7.111 Amendments to incorporate disclaimers will generally be allowable if the matter remaining in the claim following amendment is clearly disclosed.
7.112 Of particular concern in this regard are so-called “undisclosed” disclaimers. An undisclosed disclaimer is one that is not disclosed as such in the original specification or the subject matter excluded by it is not disclosed in the original specification.
7.113 Whether or not the incorporation of an undisclosed disclaimer is to be considered as added matter depends on the circumstances of the individual case.
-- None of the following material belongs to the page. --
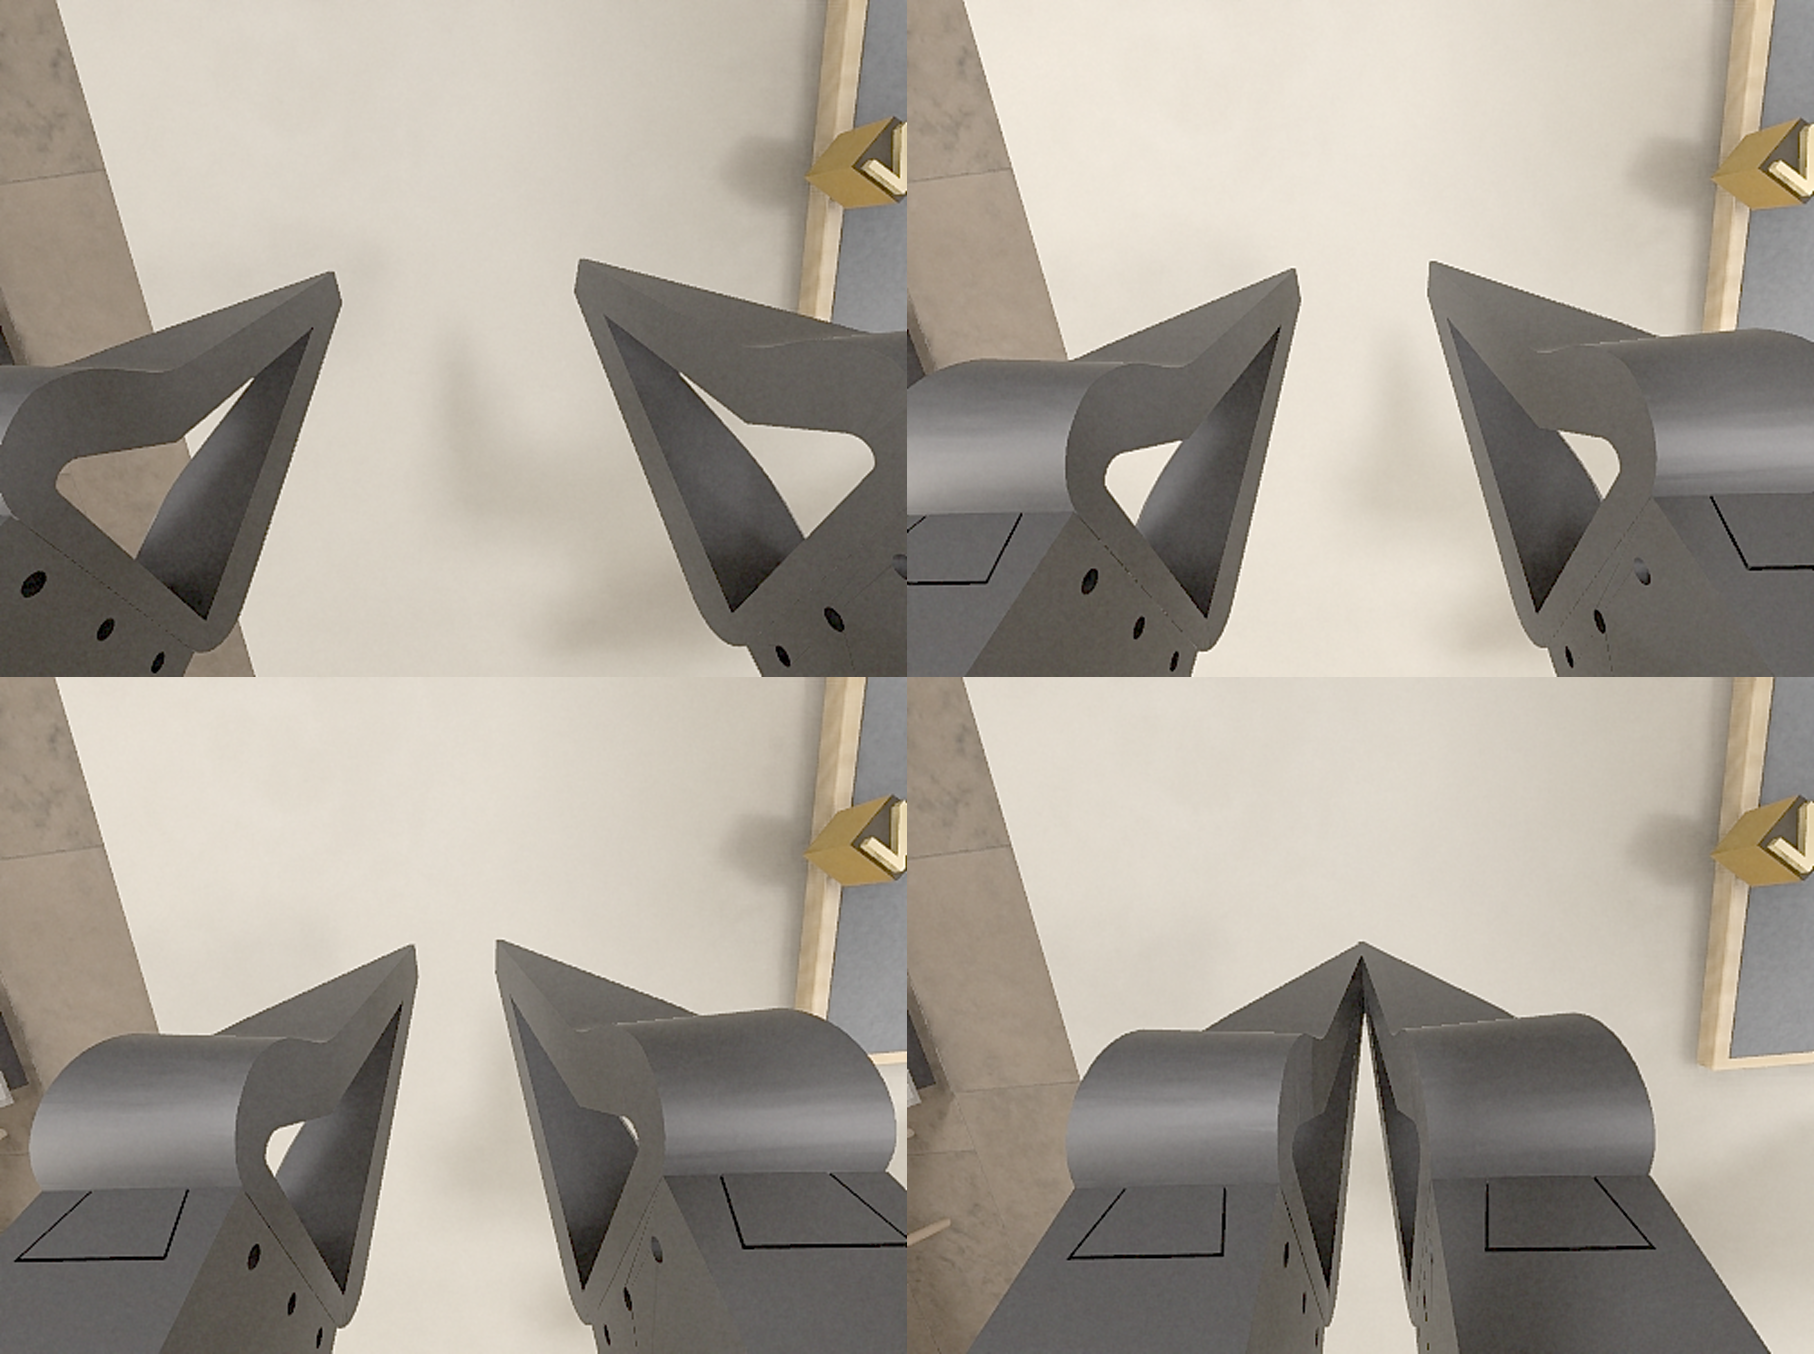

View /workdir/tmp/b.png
Generally, an undisclosed disclaimer is not allowable if:
(i) it is used to exclude embodiments that do not work or in order to address an objection of lack of sufficiency;
(ii) it makes a technical contribution.
7.114 If the incorporation of an undisclosed disclaimer, although limiting the subject-matter claimed in the original application, provides a technical contribution to the working of the invention thereby giving an unwarranted advantage to the applicant, it would be considered to constitute added matter (see G1/93 “Advanced Semiconductor Products”).
7.115 Examples of an “undisclosed” disclaimer that makes a technical contribution and may be subjected to an added matter objection include:
(1) one that excludes a feature, the exclusion of which makes a technical contribution to the working of the invention;
(2) one that leads to a selection invention of compounds or sub-classes of compounds not disclosed in the application as filed or otherwise derivable therefrom; or
(3) an intermediate generalization, which is not explicitly mentioned or implicitly disclosed in the application as filed.
7.116 If, on the other hand, the incorporated disclaimer merely excludes part of the subjectmatter from the originally claimed invention, which does not provide any unwarranted advantage to the applicant or adversely affect the interests of third parties relying on the content of the original application, it would be allowable (see G1/93 “Advanced Semiconductor Products”).
7.117 In particular, the EPO Enlarged Board of Appeal set out several specific criteria under which an undisclosed disclaimer would be considered allowable in G1/03 “Disclaimer/PPG” and G2/03 “Disclaimer/Genetic Systems”. When applied to the Singapore context, this would be set up as follows:
(a) Avoiding a document cited under section 14(3): namely, a conflicting Singapore patent application published after the priority date.
Different applicants may be entitled to different aspects of an invention based on their respective priority dates and the matter in each claim. A disclaimer in this situation merely reflects the respective rights of each applicant in this regard.
(b) Avoiding an accidental anticipation in an unrelated field that the person skilled in the art would never take into consideration because it relates to an unrelated field or the skilled person would not consider the subject matter helpful to the invention.
This is typical in the area of chemistry, where searches of claims to a broad chemical class useful for a particular treatment will uncover prior art compounds having a different unrelated use. Thus a disclaimer to exclude one or more specific compounds would be allowable.
(c) Avoiding subject matter that is excluded from patentability, including inventions that are considered non-industrially applicable such as methods of treatment of the human body, or inventions that are considered offensive, immoral or antisocial.
For example, where a particular treatment could be used for medical treatment but also for cosmetic, non-medical treatments, a disclaimer to exclude the medical treatment would generally be allowable (see Section C in Chapter 8).